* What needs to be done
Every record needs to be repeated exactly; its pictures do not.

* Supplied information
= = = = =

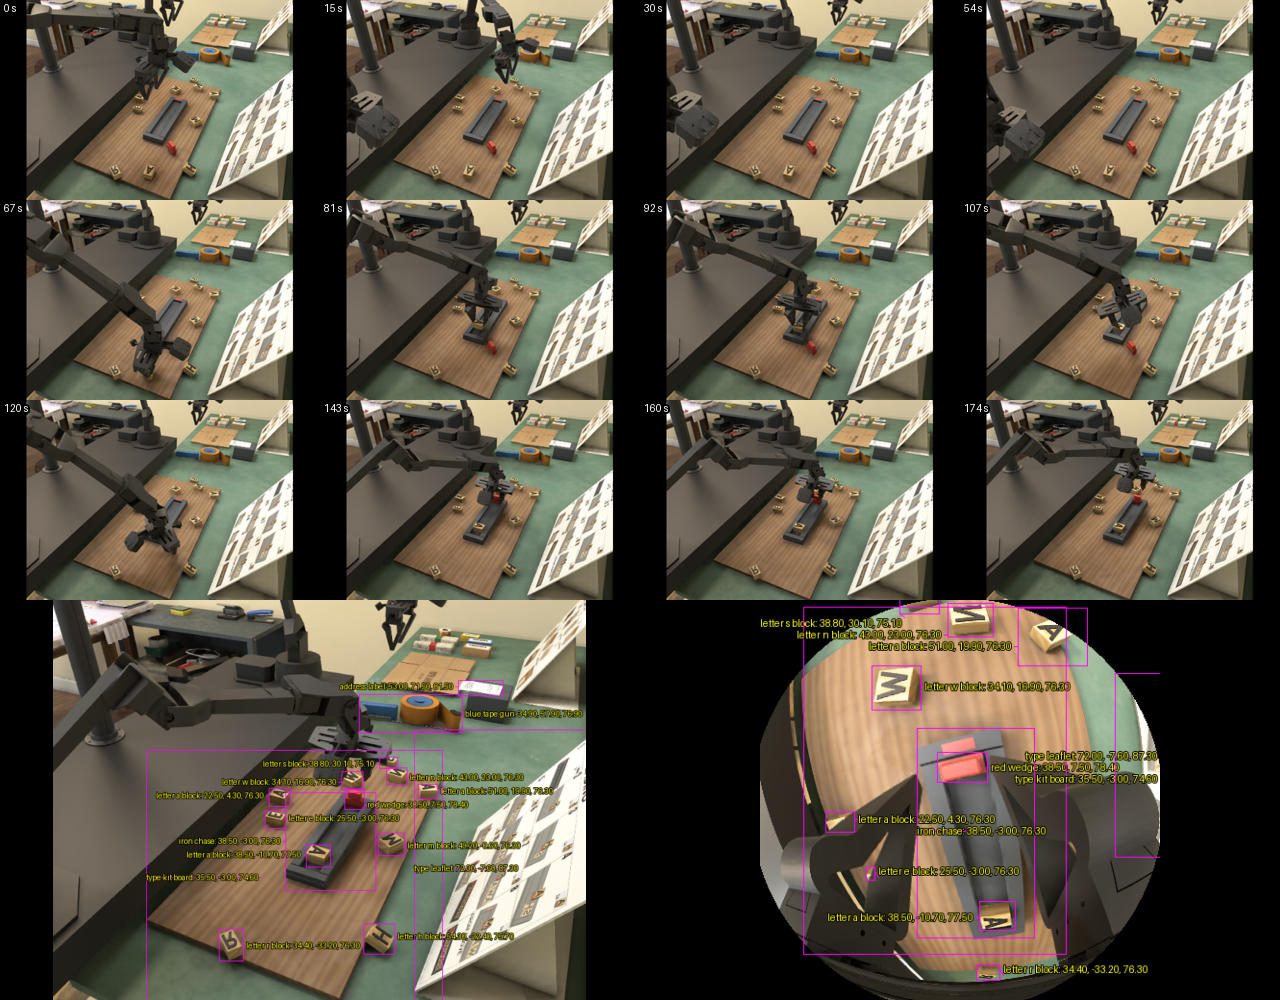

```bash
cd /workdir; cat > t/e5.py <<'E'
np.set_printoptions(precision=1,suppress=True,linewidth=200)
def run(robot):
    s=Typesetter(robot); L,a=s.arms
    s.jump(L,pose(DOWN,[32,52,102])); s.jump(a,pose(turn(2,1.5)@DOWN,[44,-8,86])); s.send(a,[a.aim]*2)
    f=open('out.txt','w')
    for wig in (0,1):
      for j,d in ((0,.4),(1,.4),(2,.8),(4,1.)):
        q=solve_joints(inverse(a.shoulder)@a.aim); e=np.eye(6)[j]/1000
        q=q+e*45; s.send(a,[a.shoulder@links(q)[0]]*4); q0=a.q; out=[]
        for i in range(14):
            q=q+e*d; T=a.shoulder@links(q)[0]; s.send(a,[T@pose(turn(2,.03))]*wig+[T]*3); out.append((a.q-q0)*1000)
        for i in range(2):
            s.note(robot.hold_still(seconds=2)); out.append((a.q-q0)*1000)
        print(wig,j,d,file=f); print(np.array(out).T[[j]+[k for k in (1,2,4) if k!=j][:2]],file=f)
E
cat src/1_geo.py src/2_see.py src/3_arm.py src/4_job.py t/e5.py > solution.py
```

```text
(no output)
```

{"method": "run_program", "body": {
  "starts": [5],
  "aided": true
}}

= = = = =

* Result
```bash
cd /workdir; cat > t/e5.py <<'E'
np.set_printoptions(precision=1,suppress=True,linewidth=200)
def run(robot):
    s=Typesetter(robot); L,a=s.arms
    s.jump(L,pose(DOWN,[32,52,102])); s.jump(a,pose(turn(2,1.5)@DOWN,[44,-8,86])); s.send(a,[a.aim]*2)
    f=open('out.txt','w')
    for wig in (0,1):
      for j,d in ((0,.4),(1,.4),(2,.8),(4,1.)):
        q=solve_joints(inverse(a.shoulder)@a.aim); e=np.eye(6)[j]/1000
        q=q+e*45; s.send(a,[a.shoulder@links(q)[0]]*4); q0=a.q; out=[]
        for i in range(14):
            q=q+e*d; T=a.shoulder@links(q)[0]; s.send(a,[T@pose(turn(2,.03))]*wig+[T]*3); out.append((a.q-q0)*1000)
        for i in range(2):
            s.note(robot.hold_still(seconds=2)); out.append((a.q-q0)*1000)
        print(wig,j,d,file=f); print(np.array(out).T[[j]+[k for k in (1,2,4) if k!=j][:2]],file=f)
E
cat src/1_geo.py src/2_see.py src/3_arm.py src/4_job.py t/e5.py > solution.py
```

```text
(no output)
```

{"method": "run_program", "body": {
  "starts": [5],
  "aided": true
}}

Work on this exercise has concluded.